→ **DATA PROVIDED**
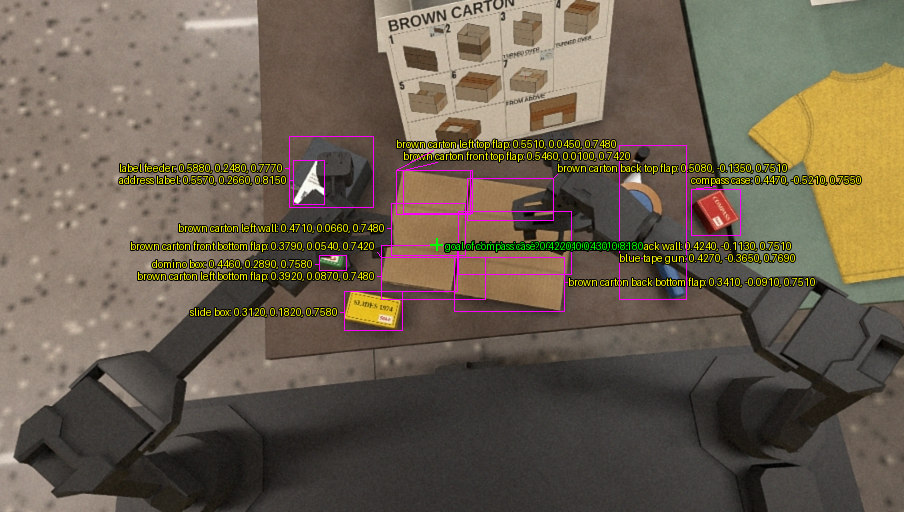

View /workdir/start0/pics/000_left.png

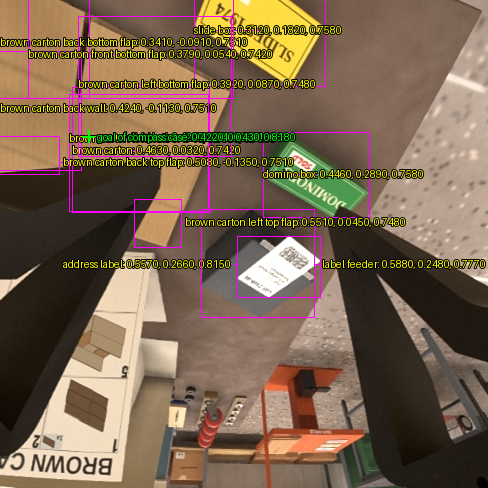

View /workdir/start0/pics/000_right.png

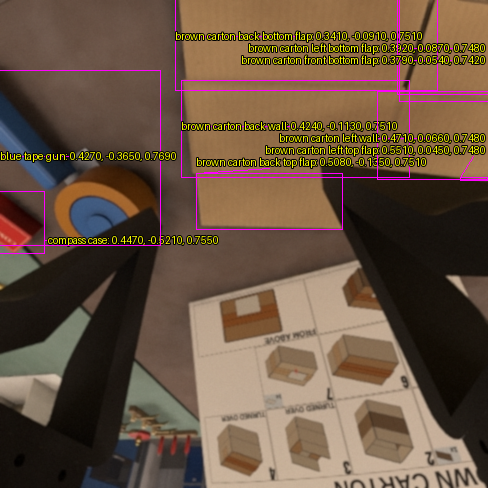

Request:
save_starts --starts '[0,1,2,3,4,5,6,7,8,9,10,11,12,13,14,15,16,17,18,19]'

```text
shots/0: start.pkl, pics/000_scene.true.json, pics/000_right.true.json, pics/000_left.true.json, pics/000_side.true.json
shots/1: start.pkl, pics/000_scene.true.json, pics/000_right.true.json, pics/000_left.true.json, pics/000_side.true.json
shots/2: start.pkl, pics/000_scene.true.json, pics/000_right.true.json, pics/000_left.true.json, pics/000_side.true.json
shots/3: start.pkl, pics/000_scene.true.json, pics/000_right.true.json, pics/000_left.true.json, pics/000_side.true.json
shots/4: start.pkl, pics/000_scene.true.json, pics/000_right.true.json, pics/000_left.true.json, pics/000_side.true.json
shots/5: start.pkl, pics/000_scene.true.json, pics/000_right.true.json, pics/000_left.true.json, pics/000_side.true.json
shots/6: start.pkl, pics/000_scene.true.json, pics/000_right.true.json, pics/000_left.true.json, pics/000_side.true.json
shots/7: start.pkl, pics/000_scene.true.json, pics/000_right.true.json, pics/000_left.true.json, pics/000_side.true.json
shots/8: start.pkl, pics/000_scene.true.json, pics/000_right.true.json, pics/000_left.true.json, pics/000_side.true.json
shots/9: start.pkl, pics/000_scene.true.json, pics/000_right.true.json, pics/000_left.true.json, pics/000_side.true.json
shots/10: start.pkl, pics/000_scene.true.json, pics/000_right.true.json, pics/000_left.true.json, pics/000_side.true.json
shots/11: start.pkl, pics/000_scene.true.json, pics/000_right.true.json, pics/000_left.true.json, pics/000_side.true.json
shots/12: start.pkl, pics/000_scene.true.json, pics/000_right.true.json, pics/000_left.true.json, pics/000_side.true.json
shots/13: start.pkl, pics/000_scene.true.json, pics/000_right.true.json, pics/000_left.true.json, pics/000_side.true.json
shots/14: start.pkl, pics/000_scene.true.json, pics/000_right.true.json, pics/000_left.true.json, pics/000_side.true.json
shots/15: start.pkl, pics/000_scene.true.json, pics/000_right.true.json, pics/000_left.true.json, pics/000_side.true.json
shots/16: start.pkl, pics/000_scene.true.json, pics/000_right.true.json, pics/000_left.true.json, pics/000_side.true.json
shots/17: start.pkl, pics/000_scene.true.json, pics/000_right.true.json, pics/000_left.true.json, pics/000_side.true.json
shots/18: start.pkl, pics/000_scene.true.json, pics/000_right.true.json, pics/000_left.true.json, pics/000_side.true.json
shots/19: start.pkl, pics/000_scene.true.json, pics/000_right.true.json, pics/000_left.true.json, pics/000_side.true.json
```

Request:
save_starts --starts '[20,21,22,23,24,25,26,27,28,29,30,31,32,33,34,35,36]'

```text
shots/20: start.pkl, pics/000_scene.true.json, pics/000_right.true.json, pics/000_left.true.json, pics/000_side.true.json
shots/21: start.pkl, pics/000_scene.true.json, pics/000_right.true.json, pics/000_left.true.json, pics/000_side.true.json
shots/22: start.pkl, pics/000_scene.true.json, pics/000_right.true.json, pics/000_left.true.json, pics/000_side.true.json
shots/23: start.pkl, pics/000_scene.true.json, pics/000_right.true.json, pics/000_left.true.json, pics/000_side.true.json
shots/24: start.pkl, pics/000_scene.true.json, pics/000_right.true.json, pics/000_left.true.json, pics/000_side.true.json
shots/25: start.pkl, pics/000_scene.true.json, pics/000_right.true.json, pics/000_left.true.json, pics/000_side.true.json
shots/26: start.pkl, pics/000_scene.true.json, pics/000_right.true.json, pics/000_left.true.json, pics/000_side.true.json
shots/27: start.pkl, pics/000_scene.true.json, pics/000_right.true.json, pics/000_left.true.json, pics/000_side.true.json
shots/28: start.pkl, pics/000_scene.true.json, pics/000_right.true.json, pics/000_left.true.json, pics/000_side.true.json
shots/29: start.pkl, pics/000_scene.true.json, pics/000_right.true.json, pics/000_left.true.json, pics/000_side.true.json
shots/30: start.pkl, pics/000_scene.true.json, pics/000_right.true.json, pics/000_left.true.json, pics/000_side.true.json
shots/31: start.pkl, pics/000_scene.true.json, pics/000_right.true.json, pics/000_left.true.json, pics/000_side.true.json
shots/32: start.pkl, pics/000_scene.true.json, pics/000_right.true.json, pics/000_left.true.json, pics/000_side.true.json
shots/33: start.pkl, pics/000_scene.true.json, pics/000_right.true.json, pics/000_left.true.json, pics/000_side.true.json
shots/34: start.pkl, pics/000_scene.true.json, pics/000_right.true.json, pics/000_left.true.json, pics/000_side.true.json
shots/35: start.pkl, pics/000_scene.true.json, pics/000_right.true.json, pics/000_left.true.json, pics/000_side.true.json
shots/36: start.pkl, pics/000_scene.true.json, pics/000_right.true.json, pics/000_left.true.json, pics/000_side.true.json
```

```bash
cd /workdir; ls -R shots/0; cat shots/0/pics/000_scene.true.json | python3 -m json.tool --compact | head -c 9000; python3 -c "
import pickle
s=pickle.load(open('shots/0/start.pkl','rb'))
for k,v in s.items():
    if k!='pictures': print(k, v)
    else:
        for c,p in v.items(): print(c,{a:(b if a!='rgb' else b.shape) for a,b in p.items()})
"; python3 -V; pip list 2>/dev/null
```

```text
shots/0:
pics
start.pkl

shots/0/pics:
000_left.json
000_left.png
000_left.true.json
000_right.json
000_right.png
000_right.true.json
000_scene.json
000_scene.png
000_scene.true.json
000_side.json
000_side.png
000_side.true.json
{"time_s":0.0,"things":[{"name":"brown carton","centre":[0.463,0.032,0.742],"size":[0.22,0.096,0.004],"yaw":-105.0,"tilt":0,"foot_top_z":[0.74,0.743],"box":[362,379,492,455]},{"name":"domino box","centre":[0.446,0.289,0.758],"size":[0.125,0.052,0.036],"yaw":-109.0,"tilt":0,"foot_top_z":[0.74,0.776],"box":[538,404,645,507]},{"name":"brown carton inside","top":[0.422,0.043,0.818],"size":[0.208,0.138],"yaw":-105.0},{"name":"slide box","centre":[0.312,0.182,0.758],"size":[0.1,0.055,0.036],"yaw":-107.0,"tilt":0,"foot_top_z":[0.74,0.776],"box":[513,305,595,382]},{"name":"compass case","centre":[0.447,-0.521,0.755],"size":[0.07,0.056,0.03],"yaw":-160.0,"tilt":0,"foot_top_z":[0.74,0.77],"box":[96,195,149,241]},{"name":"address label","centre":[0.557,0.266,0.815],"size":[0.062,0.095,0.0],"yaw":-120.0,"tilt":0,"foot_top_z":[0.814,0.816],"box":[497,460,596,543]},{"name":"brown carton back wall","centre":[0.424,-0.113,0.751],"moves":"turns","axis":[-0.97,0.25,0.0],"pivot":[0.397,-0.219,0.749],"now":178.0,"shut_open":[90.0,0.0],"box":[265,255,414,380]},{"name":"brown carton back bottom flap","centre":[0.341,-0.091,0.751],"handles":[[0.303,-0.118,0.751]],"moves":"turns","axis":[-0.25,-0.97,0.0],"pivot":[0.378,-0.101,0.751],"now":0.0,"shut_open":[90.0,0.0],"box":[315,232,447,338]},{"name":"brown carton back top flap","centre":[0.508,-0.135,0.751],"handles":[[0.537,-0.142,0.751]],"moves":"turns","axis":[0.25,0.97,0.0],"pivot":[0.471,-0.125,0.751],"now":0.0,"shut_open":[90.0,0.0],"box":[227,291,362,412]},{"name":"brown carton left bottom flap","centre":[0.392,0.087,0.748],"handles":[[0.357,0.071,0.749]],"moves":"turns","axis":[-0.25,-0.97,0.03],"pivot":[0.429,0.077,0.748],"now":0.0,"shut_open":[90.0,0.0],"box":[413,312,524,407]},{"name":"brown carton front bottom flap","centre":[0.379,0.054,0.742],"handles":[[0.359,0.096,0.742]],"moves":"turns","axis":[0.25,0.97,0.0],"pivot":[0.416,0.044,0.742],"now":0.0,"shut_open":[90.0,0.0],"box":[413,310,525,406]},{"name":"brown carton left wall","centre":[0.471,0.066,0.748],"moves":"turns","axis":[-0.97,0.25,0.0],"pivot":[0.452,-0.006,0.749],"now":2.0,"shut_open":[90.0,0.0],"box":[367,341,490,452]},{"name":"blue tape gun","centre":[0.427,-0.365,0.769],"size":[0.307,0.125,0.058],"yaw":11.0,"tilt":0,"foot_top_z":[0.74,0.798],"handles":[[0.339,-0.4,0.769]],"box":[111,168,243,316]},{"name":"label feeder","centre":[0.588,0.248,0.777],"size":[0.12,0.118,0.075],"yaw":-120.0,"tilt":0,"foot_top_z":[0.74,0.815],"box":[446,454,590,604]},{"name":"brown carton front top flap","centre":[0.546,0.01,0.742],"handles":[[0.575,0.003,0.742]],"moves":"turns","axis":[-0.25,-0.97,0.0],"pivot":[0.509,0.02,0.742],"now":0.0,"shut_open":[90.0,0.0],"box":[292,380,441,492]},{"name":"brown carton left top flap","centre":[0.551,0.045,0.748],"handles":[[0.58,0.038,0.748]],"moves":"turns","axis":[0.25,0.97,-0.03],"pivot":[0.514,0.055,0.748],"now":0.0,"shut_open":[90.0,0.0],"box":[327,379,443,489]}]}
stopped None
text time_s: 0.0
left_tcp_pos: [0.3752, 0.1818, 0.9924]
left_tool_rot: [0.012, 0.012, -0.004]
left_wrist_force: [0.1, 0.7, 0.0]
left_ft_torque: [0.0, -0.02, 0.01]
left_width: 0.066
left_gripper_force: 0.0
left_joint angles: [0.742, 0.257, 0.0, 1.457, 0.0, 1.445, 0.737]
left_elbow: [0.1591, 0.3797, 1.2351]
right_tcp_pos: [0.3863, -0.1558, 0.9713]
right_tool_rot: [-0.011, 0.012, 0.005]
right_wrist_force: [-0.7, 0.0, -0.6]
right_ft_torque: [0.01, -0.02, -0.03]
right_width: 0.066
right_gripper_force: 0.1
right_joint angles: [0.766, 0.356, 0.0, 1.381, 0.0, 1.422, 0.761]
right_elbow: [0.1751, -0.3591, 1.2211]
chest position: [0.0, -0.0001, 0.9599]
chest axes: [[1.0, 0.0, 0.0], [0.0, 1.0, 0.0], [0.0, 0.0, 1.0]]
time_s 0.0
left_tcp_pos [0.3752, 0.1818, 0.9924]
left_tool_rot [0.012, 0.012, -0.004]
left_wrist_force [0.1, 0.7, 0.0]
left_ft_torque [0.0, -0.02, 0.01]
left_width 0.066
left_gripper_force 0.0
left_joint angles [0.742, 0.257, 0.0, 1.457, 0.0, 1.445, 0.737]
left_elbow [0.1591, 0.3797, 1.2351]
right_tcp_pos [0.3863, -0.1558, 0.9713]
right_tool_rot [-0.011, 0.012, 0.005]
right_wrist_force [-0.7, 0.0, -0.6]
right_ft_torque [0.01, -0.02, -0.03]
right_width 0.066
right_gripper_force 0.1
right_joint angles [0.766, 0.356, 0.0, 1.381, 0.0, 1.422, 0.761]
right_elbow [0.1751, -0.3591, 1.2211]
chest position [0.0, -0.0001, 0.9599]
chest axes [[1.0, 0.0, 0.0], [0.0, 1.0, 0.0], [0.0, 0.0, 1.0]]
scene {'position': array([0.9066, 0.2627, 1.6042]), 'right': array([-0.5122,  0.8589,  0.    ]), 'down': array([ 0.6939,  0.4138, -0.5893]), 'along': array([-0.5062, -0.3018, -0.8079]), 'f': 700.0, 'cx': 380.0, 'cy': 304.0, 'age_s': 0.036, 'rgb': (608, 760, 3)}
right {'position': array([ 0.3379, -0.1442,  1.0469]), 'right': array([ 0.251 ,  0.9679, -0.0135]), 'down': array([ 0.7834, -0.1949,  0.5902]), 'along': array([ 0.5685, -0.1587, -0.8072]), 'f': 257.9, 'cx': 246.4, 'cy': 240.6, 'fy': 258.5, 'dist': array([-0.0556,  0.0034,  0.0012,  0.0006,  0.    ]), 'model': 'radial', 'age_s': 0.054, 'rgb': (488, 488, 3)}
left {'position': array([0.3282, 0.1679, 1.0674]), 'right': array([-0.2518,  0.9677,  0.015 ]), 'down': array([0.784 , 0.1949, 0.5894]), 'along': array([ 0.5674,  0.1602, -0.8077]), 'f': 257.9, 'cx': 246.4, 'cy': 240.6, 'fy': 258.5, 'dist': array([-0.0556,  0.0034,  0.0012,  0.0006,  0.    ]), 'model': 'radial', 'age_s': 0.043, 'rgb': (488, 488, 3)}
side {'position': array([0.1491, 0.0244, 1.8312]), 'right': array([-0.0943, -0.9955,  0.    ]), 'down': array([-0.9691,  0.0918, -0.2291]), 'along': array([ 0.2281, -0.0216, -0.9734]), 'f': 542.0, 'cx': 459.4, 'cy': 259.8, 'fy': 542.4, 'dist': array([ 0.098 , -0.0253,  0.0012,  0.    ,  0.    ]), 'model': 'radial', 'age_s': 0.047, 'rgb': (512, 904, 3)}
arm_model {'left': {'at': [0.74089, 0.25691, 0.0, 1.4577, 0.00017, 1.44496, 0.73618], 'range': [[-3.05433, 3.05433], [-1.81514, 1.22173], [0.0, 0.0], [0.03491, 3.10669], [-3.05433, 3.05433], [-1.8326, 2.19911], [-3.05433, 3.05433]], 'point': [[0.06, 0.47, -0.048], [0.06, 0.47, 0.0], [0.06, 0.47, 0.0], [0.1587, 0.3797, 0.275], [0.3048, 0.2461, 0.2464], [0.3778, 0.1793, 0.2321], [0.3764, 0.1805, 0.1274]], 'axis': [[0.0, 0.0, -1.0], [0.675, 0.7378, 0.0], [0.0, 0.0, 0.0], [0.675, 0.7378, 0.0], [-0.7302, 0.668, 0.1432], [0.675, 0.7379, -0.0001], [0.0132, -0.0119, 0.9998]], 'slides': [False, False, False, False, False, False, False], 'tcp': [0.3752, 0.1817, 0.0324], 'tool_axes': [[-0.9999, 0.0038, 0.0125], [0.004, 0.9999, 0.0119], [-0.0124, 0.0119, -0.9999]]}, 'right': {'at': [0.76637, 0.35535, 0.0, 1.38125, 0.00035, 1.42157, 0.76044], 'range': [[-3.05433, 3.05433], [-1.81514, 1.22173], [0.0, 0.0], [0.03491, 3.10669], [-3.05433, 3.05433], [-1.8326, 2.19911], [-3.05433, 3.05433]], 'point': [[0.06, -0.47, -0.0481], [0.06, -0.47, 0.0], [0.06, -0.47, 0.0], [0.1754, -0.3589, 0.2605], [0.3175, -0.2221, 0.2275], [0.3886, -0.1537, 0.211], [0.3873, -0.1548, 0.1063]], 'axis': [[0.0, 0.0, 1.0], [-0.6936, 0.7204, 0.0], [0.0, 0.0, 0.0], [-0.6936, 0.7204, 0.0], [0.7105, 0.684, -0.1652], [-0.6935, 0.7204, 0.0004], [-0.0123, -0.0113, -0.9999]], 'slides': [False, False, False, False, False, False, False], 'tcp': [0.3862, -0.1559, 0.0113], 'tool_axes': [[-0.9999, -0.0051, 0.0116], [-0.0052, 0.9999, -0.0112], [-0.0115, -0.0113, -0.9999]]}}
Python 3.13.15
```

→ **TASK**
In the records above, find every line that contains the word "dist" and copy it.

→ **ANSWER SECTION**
right {'position': array([ 0.3379, -0.1442,  1.0469]), 'right': array([ 0.251 ,  0.9679, -0.0135]), 'down': array([ 0.7834, -0.1949,  0.5902]), 'along': array([ 0.5685, -0.1587, -0.8072]), 'f': 257.9, 'cx': 246.4, 'cy': 240.6, 'fy': 258.5, 'dist': array([-0.0556,  0.0034,  0.0012,  0.0006,  0.    ]), 'model': 'radial', 'age_s': 0.054, 'rgb': (488, 488, 3)}
left {'position': array([0.3282, 0.1679, 1.0674]), 'right': array([-0.2518,  0.9677,  0.015 ]), 'down': array([0.784 , 0.1949, 0.5894]), 'along': array([ 0.5674,  0.1602, -0.8077]), 'f': 257.9, 'cx': 246.4, 'cy': 240.6, 'fy': 258.5, 'dist': array([-0.0556,  0.0034,  0.0012,  0.0006,  0.    ]), 'model': 'radial', 'age_s': 0.043, 'rgb': (488, 488, 3)}
side {'position': array([0.1491, 0.0244, 1.8312]), 'right': array([-0.0943, -0.9955,  0.    ]), 'down': array([-0.9691,  0.0918, -0.2291]), 'along': array([ 0.2281, -0.0216, -0.9734]), 'f': 542.0, 'cx': 459.4, 'cy': 259.8, 'fy': 542.4, 'dist': array([ 0.098 , -0.0253,  0.0012,  0.    ,  0.    ]), 'model': 'radial', 'age_s': 0.047, 'rgb': (512, 904, 3)}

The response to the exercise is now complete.